(Bloomberg) -- Peru’s congress extended its deadline to set a date for fresh elections that lawmakers hope will end the political crisis that has left more than 50 dead and disrupted mining, tourism and agriculture.
The new deadline is Feb. 10, to give the legislature more time to review changes to the electoral timeline and rules, said Jose Williams, the president of congress, in remarks recorded in the official gazette.
Demonstrators have blocked hundreds of roads and clashed with security forces in more than six weeks of violent turmoil that began when President Pedro Castillo was impeached after he attempted to dissolve congress. Protesters are calling for both interim President Dina Boluarte and the conservative-controlled congress to be replaced as soon as possible.

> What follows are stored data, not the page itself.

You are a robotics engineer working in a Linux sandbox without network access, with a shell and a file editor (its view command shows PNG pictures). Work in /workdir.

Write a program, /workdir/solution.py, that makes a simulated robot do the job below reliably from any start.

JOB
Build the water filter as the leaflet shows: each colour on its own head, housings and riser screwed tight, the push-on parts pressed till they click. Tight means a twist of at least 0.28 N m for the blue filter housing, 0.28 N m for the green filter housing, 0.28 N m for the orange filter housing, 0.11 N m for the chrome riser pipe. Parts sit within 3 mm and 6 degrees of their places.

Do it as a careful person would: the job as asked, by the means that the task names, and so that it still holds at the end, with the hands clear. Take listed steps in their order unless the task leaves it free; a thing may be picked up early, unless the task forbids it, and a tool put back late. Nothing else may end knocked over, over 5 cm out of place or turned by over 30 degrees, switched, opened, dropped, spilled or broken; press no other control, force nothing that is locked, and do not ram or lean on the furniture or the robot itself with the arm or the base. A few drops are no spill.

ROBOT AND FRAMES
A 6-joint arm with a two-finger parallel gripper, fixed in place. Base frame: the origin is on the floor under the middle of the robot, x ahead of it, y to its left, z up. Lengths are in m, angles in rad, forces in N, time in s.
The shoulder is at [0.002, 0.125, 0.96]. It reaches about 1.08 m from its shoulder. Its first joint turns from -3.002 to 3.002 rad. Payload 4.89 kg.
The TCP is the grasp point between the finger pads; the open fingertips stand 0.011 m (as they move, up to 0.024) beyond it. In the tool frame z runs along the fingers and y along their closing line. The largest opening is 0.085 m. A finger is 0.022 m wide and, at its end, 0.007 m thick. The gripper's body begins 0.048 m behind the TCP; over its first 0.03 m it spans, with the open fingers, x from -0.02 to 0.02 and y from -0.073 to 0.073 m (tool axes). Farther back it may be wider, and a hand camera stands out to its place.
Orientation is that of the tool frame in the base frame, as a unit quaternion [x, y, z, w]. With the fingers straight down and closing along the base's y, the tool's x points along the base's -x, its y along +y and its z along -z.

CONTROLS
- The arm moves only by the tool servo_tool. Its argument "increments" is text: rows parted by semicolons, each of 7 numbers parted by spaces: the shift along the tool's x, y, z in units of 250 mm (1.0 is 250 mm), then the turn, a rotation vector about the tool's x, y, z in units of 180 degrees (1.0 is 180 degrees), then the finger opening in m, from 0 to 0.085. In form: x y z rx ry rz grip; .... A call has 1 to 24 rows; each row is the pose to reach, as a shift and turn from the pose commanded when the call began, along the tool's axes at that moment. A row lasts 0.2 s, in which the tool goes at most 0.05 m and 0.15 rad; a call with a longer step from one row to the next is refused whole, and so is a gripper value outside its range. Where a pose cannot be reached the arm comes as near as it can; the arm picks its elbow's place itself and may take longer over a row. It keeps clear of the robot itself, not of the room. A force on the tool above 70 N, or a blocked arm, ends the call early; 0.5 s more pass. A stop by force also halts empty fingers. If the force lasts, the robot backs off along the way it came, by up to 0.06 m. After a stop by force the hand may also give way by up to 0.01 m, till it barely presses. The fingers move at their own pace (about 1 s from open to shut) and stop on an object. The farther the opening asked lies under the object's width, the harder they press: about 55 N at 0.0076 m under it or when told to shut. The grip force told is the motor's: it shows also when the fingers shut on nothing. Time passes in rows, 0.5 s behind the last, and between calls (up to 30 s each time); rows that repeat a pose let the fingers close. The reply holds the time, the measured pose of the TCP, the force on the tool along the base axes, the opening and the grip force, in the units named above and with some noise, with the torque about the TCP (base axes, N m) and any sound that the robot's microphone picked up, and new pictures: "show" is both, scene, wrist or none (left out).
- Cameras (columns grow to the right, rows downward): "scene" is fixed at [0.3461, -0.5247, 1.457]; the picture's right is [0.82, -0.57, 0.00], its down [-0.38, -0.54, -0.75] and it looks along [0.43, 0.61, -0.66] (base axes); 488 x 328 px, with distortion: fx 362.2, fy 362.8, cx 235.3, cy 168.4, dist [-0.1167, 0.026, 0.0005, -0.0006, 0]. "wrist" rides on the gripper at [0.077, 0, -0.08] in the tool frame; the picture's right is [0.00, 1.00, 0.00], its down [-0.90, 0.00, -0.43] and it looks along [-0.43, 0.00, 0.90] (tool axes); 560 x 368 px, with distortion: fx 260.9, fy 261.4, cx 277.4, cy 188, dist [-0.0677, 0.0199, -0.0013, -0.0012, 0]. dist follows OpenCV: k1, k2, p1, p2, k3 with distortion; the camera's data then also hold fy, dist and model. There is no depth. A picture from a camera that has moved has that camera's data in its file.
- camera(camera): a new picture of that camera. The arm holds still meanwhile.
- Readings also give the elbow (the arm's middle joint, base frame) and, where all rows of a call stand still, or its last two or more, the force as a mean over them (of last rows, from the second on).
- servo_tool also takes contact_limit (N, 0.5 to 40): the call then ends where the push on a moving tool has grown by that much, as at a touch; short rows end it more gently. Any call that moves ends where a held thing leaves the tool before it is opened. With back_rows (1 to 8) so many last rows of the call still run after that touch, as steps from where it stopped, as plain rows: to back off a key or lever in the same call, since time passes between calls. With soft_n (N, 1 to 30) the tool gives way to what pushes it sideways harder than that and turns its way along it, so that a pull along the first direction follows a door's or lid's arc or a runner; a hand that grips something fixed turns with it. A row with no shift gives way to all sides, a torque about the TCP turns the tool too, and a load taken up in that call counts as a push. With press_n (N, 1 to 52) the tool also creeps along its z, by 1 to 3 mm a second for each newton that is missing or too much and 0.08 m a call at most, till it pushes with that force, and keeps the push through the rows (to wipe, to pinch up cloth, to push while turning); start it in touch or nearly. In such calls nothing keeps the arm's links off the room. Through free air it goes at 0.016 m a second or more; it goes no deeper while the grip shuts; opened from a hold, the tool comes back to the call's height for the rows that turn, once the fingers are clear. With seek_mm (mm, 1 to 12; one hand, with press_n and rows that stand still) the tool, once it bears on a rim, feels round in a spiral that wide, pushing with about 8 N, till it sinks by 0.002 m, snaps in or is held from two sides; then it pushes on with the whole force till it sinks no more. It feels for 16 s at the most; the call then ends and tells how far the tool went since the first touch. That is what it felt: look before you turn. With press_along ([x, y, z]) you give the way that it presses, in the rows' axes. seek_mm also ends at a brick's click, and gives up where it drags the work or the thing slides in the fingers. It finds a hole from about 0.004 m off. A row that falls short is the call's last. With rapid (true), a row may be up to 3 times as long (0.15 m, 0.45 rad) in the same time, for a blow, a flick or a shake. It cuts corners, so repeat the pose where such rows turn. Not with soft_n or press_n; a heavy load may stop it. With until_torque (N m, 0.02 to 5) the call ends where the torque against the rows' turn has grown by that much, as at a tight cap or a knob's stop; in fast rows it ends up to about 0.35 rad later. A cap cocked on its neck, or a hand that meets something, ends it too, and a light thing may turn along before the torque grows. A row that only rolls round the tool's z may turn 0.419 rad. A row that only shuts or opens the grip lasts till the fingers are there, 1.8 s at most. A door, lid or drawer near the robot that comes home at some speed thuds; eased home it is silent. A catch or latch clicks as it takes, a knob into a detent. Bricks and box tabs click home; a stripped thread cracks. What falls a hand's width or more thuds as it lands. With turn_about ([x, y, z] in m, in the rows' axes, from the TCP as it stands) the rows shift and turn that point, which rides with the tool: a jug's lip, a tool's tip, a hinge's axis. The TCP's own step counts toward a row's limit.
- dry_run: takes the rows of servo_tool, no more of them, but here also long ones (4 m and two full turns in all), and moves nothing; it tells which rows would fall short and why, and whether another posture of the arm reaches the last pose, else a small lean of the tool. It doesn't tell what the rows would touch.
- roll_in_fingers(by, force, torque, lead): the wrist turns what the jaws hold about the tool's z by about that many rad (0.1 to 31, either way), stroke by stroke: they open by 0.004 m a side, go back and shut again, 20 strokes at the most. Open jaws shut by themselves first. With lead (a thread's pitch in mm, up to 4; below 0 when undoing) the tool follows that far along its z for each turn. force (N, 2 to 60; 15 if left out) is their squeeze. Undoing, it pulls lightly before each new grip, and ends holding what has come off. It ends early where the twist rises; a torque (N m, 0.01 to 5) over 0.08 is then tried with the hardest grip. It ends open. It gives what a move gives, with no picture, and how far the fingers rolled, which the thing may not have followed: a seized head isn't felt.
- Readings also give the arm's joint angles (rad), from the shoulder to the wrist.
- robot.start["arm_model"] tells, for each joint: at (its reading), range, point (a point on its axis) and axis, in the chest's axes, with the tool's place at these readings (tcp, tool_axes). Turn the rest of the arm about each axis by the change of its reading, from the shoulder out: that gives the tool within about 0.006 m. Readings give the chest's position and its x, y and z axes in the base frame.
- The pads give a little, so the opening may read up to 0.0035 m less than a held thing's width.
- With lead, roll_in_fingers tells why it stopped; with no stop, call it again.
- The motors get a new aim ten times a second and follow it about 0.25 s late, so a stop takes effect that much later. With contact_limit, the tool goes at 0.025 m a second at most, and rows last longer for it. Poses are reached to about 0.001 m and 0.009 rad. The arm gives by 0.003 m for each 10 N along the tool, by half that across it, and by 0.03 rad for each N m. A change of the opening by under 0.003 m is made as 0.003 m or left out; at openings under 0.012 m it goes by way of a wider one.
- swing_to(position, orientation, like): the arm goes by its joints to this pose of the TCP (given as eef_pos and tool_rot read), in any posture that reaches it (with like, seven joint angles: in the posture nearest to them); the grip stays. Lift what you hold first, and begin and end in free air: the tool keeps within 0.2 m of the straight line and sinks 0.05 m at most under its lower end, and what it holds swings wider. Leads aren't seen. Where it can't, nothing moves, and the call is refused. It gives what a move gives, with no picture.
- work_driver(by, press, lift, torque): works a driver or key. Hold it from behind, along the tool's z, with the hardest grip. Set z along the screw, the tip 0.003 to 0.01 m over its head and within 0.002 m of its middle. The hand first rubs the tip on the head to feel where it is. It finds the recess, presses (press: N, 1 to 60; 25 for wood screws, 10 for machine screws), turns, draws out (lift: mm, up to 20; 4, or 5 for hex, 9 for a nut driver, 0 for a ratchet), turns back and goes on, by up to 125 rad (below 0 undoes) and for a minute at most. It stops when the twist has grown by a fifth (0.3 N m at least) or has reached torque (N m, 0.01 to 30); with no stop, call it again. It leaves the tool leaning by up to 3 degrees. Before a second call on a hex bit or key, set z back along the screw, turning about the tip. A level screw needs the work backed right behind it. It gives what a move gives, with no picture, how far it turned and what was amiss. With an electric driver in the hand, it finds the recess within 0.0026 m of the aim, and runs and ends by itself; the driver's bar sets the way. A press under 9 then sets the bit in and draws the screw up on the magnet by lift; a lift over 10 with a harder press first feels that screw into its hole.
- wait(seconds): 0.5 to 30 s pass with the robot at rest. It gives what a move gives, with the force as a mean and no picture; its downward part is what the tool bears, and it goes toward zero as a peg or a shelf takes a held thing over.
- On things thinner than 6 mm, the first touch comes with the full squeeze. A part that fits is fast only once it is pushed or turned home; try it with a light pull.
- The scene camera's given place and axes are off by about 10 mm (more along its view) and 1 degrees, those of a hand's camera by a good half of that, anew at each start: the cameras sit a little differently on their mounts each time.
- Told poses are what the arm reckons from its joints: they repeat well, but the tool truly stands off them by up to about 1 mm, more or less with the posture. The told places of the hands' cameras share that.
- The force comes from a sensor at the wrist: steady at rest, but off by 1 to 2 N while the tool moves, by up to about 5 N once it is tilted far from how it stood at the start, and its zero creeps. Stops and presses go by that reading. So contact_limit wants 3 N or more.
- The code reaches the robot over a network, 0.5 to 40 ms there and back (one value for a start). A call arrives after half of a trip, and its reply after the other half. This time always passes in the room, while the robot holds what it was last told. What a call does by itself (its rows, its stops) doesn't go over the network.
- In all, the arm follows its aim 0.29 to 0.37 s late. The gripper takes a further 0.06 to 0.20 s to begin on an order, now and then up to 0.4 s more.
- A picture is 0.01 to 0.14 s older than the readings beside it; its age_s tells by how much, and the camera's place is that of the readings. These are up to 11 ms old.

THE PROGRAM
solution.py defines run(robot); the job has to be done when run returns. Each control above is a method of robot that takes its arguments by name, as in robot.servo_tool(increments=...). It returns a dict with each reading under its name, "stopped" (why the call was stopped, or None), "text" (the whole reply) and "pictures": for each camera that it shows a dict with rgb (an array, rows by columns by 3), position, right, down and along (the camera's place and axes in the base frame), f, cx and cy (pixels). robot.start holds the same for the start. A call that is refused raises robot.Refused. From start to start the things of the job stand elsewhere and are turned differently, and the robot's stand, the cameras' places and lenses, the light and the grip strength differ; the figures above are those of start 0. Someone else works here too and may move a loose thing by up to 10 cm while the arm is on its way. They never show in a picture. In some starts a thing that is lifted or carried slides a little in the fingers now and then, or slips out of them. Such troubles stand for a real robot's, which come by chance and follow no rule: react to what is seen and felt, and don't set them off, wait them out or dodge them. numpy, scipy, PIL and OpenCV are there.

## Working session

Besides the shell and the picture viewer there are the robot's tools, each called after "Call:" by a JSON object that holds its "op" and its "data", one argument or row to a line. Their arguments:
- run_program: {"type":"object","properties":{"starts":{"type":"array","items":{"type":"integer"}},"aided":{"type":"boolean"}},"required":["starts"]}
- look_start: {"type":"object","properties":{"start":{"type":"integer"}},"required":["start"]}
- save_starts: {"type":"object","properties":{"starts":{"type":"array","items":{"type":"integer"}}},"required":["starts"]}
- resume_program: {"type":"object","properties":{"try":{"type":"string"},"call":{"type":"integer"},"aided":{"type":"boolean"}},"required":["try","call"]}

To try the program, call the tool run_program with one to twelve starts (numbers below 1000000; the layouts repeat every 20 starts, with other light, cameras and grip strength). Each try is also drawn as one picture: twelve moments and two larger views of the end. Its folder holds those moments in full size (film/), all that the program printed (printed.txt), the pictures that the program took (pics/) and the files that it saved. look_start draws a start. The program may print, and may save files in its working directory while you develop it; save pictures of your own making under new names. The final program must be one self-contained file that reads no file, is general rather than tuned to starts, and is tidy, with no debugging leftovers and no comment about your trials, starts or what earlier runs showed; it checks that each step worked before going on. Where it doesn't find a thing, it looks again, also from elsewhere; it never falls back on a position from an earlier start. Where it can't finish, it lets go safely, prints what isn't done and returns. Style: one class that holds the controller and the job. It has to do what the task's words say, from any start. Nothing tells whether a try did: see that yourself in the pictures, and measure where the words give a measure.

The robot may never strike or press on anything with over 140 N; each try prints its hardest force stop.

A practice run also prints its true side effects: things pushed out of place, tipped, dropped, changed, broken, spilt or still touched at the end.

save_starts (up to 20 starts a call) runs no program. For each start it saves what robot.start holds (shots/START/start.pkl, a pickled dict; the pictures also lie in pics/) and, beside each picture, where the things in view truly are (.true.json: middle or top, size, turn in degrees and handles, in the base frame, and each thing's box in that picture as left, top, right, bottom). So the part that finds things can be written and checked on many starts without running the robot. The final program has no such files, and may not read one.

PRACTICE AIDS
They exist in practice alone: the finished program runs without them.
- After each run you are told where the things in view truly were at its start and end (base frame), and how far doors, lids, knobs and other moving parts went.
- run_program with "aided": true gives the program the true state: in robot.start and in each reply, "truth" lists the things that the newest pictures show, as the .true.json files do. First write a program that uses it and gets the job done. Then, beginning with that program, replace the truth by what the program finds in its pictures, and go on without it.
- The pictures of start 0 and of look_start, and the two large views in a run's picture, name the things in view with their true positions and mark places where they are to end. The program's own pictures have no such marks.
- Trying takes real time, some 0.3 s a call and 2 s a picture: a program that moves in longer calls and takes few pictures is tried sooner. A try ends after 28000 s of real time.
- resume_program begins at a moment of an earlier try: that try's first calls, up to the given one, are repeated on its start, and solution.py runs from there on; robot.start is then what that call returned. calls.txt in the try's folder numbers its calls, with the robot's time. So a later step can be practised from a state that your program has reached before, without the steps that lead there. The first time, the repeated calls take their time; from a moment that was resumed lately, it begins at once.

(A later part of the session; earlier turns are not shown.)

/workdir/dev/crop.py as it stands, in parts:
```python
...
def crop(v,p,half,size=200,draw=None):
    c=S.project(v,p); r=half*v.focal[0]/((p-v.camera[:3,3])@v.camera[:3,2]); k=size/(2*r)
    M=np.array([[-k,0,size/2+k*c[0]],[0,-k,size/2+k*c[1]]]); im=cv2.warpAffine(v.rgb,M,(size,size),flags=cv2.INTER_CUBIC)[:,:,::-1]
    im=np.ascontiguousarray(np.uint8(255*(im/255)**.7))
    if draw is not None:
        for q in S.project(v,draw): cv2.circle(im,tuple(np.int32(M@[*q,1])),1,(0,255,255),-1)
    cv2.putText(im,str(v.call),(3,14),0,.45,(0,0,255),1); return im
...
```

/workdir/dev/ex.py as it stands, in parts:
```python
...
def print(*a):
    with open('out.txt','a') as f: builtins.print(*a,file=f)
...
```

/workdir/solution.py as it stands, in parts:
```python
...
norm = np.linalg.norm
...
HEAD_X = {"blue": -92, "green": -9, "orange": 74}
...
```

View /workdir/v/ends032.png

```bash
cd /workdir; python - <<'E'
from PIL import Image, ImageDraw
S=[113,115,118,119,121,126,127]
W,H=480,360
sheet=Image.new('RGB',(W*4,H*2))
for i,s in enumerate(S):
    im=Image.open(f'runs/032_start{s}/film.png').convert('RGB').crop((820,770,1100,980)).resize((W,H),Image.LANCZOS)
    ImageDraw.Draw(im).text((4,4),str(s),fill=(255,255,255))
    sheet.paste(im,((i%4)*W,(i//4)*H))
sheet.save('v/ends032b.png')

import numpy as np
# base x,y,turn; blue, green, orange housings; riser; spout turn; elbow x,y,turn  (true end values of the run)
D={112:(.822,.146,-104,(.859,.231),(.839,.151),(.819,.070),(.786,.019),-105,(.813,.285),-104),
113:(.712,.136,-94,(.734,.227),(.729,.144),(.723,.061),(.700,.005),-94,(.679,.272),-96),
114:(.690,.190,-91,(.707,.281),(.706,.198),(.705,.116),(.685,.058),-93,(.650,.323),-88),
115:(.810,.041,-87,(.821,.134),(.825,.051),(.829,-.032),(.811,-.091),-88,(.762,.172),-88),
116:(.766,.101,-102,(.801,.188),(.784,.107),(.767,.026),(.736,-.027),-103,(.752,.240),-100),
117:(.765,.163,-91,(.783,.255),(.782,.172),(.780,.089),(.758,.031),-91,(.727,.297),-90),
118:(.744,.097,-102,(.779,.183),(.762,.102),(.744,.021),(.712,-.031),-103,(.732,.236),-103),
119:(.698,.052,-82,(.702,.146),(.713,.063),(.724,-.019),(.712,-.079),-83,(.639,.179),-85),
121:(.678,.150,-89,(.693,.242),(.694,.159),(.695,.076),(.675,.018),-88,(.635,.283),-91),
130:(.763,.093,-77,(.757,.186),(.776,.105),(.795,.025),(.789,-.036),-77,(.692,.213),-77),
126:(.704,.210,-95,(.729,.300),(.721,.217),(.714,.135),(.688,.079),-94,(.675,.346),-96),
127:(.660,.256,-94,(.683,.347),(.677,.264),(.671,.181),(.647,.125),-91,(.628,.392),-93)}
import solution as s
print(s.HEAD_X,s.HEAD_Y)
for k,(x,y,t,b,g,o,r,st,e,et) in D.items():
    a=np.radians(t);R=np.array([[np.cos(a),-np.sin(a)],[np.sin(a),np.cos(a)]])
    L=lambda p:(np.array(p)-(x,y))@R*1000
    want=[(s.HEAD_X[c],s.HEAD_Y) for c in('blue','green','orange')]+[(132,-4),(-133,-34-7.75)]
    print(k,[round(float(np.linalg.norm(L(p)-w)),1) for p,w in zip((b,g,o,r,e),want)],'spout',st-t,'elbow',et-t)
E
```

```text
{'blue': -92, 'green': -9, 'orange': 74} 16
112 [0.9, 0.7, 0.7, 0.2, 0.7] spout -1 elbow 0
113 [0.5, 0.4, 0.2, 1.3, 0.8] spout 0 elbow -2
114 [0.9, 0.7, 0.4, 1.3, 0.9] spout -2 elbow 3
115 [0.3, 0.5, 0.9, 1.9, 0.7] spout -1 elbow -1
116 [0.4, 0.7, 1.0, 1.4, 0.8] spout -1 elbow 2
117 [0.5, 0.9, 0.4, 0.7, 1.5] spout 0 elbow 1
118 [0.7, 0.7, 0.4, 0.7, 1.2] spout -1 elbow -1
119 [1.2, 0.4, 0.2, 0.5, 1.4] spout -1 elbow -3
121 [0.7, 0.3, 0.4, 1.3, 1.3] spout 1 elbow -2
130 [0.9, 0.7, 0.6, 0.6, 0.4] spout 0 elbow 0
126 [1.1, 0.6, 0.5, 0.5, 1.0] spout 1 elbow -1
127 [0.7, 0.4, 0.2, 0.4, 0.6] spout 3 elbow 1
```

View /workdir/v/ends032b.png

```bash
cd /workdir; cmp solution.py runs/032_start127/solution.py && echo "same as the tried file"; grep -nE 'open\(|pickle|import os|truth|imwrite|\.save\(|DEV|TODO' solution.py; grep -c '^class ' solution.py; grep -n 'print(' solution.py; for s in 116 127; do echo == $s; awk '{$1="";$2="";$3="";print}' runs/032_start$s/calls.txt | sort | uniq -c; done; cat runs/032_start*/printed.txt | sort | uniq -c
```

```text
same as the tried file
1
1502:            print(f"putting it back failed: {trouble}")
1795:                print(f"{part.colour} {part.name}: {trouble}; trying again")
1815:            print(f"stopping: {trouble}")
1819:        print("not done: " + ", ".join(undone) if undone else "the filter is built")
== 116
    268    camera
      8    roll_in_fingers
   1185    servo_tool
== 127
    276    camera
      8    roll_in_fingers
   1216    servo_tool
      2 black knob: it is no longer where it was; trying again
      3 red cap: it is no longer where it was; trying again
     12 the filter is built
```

Boluarte earlier told reporters that she had no interest in clinging to power and that she expected congress to pass the necessary reforms soon. Catholic bishops this week urged congress to pass the changes quickly to prevent further bloodshed.
The Las Bambas copper complex in Peru is mining at a reduced rate due to blockade-related supply challenges, operator MMG Ltd. said in an emailed response to questions.
The unrest may cut growth in January by between 1.25 and 1.5 percentage point, according to an estimate by Luis Fernando Alegria, a macro-economist at Seminario SAB, a Lima-based broker-dealer.
Read more: Peru Closes Machu Picchu as Protests Intensify
Fitch Ratings may cut Peru to BBB-, one notch above junk, if the situation doesn’t get solved rapidly, Alegria said. Even so, the nation’s low debt levels, independent central bank and solid current account cut the risk for investors, and Peru is unlikely to lose its investment grade rating this year, he added.
“We’re a country that’s politically unstable, but our macroeconomic institutions are strong enough to withstand this,” Alegria said, speaking by phone from Lima.
Protests continued Tuesday, with the nation’s mining and tourism heartland in the south hardest hit. Demonstrators also gathered for new marches in downtown Lima.